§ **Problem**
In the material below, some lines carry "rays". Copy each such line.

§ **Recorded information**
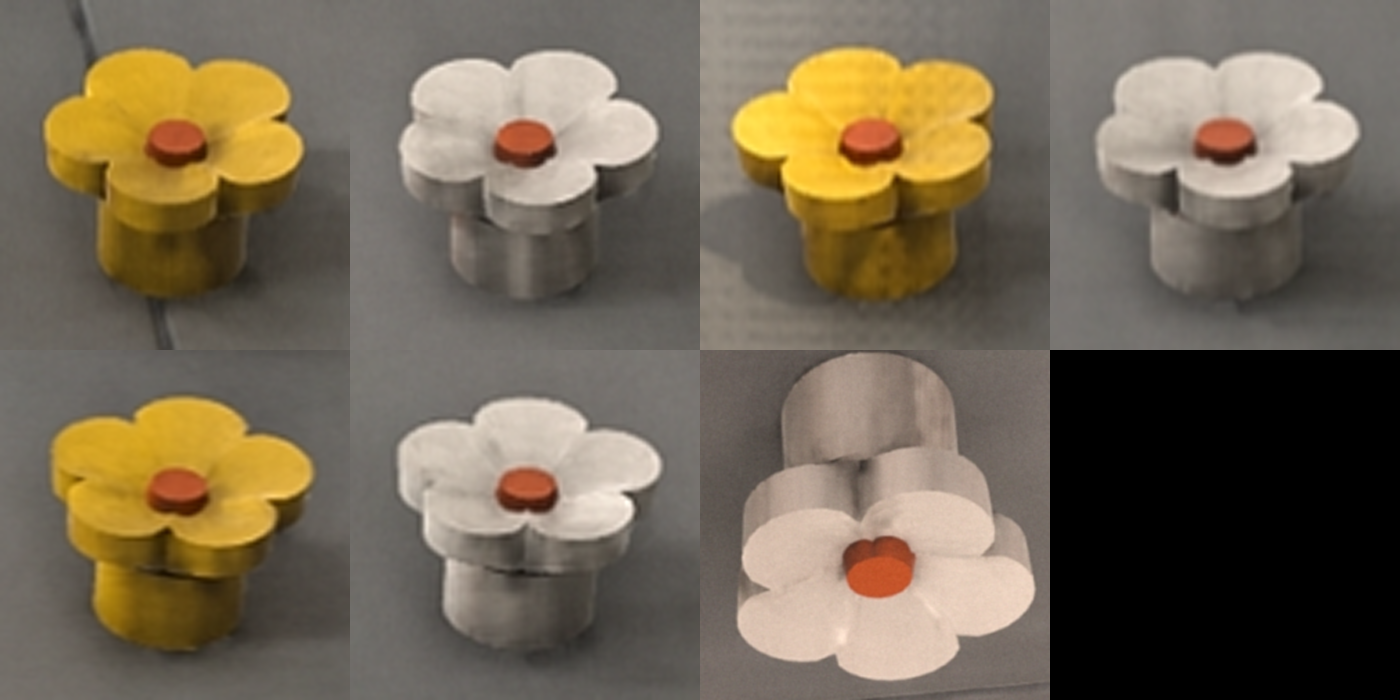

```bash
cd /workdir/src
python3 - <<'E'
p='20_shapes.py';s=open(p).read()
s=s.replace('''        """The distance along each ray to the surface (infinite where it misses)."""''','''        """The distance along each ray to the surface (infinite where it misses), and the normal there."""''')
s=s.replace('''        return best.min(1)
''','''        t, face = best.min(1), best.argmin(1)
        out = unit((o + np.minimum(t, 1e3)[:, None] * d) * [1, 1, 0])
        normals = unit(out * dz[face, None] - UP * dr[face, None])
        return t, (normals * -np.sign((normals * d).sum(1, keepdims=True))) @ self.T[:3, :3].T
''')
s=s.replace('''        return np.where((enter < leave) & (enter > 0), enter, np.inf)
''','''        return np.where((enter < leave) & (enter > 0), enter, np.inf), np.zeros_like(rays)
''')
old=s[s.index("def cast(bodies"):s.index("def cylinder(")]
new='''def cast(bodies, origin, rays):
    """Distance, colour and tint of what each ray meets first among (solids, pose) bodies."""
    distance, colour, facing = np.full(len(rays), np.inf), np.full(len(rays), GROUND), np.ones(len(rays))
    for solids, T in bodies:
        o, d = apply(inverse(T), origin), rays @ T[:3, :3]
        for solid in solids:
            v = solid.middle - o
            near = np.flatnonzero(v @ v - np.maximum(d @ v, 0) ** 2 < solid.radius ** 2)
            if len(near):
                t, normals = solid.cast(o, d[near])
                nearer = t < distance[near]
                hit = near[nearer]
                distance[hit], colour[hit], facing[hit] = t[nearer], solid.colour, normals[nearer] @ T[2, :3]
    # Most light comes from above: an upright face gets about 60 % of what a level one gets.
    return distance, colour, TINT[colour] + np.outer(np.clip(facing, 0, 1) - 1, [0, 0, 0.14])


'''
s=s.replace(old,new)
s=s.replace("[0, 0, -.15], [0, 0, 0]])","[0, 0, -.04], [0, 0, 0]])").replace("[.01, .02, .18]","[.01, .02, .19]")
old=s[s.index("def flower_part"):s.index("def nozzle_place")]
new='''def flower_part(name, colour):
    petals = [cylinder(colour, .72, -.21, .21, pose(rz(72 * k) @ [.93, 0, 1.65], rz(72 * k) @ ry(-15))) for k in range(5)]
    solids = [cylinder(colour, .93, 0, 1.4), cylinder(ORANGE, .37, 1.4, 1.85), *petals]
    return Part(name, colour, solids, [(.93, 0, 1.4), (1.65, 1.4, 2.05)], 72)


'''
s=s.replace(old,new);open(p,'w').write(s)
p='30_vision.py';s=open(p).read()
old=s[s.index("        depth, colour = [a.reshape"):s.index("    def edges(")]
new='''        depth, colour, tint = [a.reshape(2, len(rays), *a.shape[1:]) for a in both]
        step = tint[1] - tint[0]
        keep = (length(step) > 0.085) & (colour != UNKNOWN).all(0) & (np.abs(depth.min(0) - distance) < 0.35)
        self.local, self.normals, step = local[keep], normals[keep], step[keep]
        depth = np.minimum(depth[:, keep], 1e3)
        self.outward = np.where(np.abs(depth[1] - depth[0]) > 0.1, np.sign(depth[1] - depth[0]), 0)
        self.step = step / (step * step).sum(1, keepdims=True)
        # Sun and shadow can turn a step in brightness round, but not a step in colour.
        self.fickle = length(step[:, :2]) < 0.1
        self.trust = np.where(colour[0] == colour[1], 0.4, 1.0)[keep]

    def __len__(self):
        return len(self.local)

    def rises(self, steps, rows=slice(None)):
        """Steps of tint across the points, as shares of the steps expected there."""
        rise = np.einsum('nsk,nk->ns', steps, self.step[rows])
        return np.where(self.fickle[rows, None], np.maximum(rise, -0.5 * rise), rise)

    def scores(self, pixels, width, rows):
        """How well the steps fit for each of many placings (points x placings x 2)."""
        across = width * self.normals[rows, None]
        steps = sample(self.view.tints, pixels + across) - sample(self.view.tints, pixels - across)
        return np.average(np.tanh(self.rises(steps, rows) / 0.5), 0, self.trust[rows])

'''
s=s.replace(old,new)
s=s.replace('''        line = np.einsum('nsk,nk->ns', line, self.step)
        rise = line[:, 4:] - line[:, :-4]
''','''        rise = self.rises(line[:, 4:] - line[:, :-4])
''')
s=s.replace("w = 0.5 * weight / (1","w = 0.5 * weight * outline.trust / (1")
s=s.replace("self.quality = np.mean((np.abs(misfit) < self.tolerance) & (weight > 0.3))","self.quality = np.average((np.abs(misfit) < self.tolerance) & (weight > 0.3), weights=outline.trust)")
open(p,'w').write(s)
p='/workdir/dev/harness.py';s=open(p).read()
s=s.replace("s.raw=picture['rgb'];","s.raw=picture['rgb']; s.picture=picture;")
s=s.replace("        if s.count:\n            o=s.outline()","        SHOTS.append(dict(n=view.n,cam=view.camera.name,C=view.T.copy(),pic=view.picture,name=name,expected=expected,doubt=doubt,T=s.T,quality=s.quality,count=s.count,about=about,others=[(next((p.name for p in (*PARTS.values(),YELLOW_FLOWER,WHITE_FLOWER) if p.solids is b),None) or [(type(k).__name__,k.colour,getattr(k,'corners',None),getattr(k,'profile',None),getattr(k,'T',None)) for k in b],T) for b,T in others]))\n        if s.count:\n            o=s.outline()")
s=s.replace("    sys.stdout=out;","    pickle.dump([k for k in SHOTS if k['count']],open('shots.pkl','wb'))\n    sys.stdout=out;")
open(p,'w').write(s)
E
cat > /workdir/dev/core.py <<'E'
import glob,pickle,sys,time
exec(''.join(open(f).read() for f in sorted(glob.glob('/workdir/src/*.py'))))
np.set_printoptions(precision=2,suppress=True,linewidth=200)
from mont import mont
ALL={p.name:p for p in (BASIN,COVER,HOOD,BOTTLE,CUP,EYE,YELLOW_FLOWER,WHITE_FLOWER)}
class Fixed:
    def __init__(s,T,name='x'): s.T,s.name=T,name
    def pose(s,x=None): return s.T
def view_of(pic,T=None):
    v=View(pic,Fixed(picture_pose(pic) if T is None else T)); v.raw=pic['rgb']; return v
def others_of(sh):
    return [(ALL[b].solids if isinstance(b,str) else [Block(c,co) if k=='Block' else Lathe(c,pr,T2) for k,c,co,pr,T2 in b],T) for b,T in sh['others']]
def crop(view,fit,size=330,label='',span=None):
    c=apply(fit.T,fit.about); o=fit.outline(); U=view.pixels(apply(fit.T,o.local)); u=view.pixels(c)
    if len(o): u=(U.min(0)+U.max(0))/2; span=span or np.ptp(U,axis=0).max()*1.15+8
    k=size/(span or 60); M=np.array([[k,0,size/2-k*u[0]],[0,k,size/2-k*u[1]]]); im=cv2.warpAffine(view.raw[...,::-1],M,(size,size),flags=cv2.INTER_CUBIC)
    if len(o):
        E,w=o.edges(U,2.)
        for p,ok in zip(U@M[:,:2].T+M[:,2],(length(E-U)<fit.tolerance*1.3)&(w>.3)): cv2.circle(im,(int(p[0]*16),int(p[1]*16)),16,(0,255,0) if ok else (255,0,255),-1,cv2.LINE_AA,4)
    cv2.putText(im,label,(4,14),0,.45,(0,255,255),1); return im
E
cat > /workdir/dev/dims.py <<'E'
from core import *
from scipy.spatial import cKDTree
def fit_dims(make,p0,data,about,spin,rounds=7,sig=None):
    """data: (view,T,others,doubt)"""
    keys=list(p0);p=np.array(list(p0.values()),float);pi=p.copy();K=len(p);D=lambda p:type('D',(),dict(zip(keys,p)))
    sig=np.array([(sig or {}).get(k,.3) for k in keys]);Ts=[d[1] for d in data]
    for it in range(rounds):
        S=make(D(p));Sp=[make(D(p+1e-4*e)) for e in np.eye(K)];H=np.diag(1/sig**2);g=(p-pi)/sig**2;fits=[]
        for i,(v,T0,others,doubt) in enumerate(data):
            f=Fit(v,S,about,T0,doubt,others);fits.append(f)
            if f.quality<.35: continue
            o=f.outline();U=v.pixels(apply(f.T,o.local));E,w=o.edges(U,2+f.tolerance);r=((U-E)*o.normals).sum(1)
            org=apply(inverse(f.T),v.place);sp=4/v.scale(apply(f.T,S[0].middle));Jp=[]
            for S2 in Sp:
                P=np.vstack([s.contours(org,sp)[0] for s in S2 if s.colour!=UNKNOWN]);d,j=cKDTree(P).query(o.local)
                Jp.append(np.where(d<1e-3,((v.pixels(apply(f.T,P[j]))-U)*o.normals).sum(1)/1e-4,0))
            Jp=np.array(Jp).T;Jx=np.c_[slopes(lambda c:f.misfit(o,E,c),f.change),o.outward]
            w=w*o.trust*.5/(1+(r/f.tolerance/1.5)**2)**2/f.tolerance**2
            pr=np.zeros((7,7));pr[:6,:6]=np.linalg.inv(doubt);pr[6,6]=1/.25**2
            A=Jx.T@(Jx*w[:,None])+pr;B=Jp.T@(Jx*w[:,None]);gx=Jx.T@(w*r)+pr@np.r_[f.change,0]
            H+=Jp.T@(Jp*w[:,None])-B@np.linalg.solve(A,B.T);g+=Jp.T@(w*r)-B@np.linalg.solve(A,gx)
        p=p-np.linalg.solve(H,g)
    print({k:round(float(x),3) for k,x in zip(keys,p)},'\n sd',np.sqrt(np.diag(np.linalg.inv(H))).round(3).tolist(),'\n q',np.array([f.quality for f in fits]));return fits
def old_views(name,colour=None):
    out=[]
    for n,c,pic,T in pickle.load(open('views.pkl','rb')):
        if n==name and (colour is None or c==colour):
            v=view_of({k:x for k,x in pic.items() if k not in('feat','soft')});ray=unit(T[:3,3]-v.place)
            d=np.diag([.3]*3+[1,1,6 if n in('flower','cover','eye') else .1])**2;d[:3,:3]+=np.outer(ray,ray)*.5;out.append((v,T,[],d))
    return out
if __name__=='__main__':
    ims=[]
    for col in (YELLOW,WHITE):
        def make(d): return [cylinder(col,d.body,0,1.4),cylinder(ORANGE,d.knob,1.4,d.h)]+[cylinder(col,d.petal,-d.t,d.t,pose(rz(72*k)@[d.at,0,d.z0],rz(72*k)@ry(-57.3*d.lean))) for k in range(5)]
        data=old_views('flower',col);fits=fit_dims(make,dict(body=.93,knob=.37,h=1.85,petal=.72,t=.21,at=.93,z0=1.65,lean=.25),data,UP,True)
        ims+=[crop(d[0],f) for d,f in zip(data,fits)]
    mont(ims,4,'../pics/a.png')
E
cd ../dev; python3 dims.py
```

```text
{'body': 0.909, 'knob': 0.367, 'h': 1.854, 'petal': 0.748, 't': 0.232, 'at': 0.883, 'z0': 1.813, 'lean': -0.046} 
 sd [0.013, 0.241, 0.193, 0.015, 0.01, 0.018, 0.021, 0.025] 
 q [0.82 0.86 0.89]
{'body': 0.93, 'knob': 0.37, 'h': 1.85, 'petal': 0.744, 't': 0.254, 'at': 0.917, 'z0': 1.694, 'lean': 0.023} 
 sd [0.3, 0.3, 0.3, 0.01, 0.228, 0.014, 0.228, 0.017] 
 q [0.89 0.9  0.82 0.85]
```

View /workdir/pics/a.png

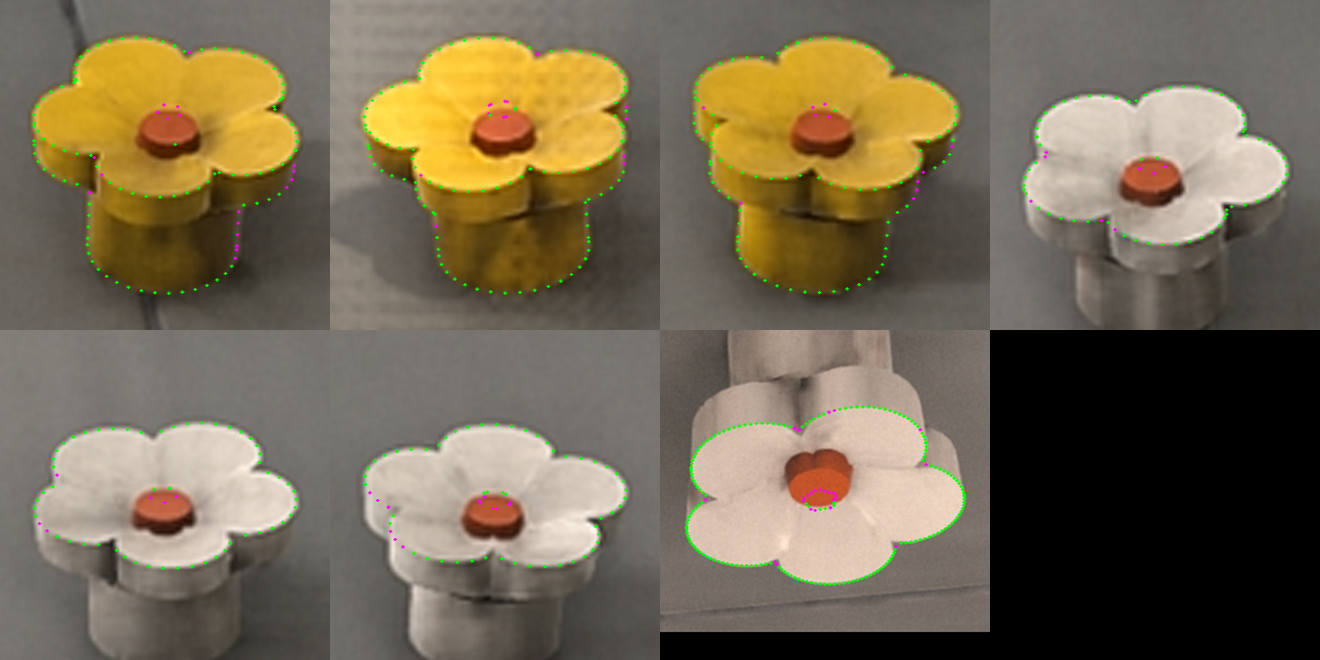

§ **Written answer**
''','''        return np.where((enter < leave) & (enter > 0), enter, np.inf), np.zeros_like(rays)
new='''def cast(bodies, origin, rays):
    distance, colour, facing = np.full(len(rays), np.inf), np.full(len(rays), GROUND), np.ones(len(rays))
        o, d = apply(inverse(T), origin), rays @ T[:3, :3]
new='''        depth, colour, tint = [a.reshape(2, len(rays), *a.shape[1:]) for a in both]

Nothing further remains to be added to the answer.